With regard to the information relating to the current maintenance status of the aircraft, that may well be something that could be requested by the applicant under that clause but it seems to me that that and the issue of the financial liabilities or liabilities incurred by the respondent in relation to the aircraft and the engines fall into the same sort of difficulty as I have mentioned previously, namely that I am not satisfied that given my view as to the original main forms of relief that I ought to embark on granting this ancillary form of relief. Whether liabilities incurred by the respondent in relation to the aircraft and the engines are within clause 27 is not something that I need to consider in any detail for the reasons that I have already given.

As I have said, it seems that this was really justified on the basis that it was ancillary to Mareva type relief or other equitable relief and I am of the view that it should be refused.

So far as the relief in paragraph 4 is concerned, that should also be refused for essentially the same reasons that have been elaborated on previously so the application will be refused.

Yes. Anything else?

MR FRASER: Well, I'm sorry, your Honour-----


MR FRASER: -----there's one matter that you attributed to my submissions which I perhaps should clarify.

HIS HONOUR: Yes. What's that?

MR FRASER: In paragraph 3.1-----

HIS HONOUR: 3.1, just a moment.

MR FRASER: I actually sought it all disjunctively. It's just that your Honour attributed to my submissions linking the requirements under clause 27 or covenant 27 to the Mareva orders.

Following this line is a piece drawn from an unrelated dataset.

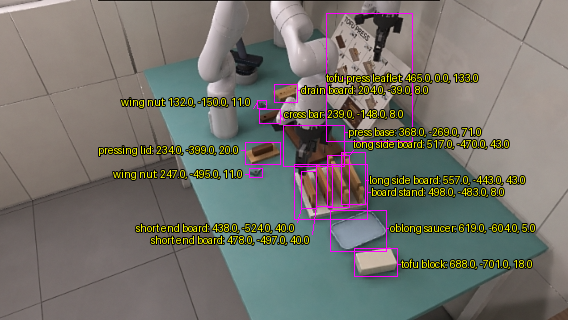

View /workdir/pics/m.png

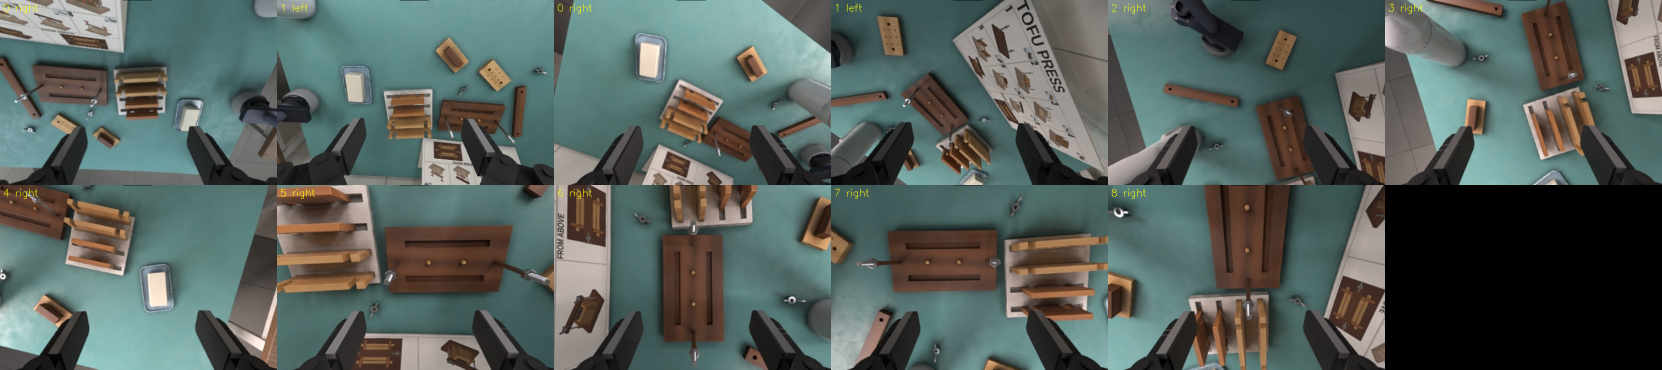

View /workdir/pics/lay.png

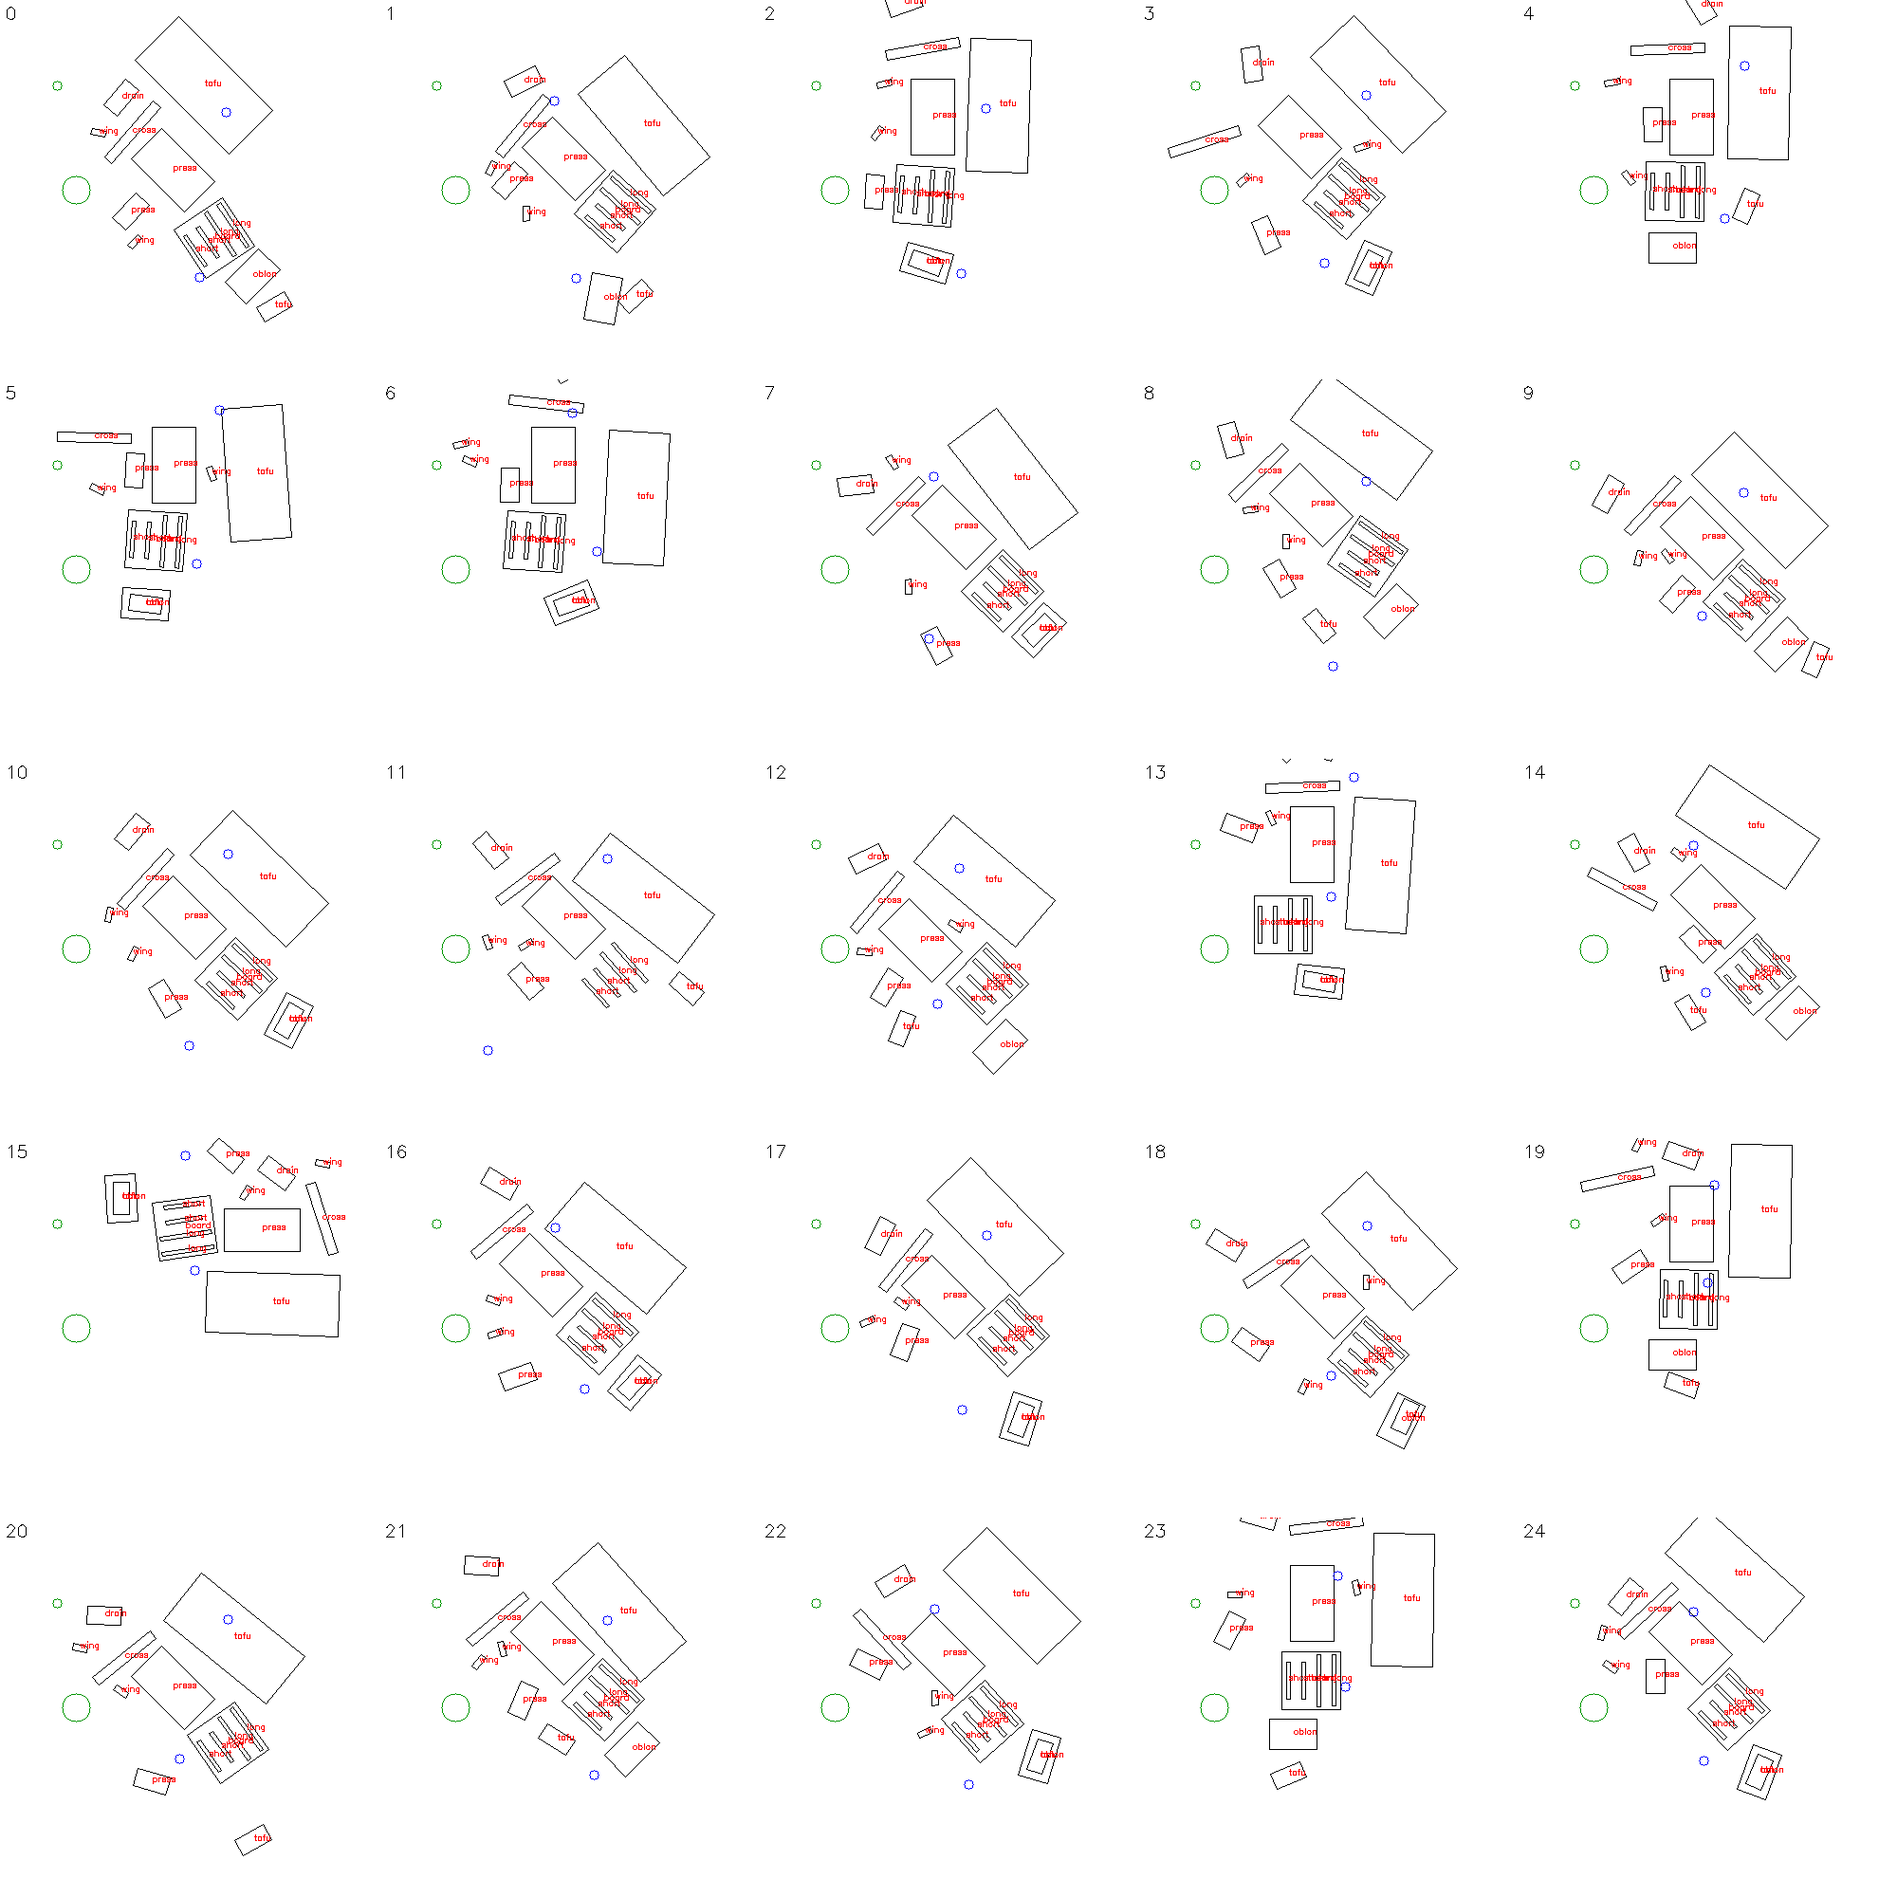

I had not intended to do that and-----

HIS HONOUR: Well, I still think that whether it be as an adjunct I - I did think that you had sought at least to provide a conceptual basis for it in the - the sort of extension of the Mareva injunction and to the extent that it simply requires me or seeks that I - if it be put disjunctively, I think the simple fact of the matter is that it is the kind of thing that can be required under the - under clause 27 but it seems to me that it is not the kind of relief that ought to be enforced by injunction in the event of a refusal particularly where there is some other form of remedy available. That's how I rationalise that.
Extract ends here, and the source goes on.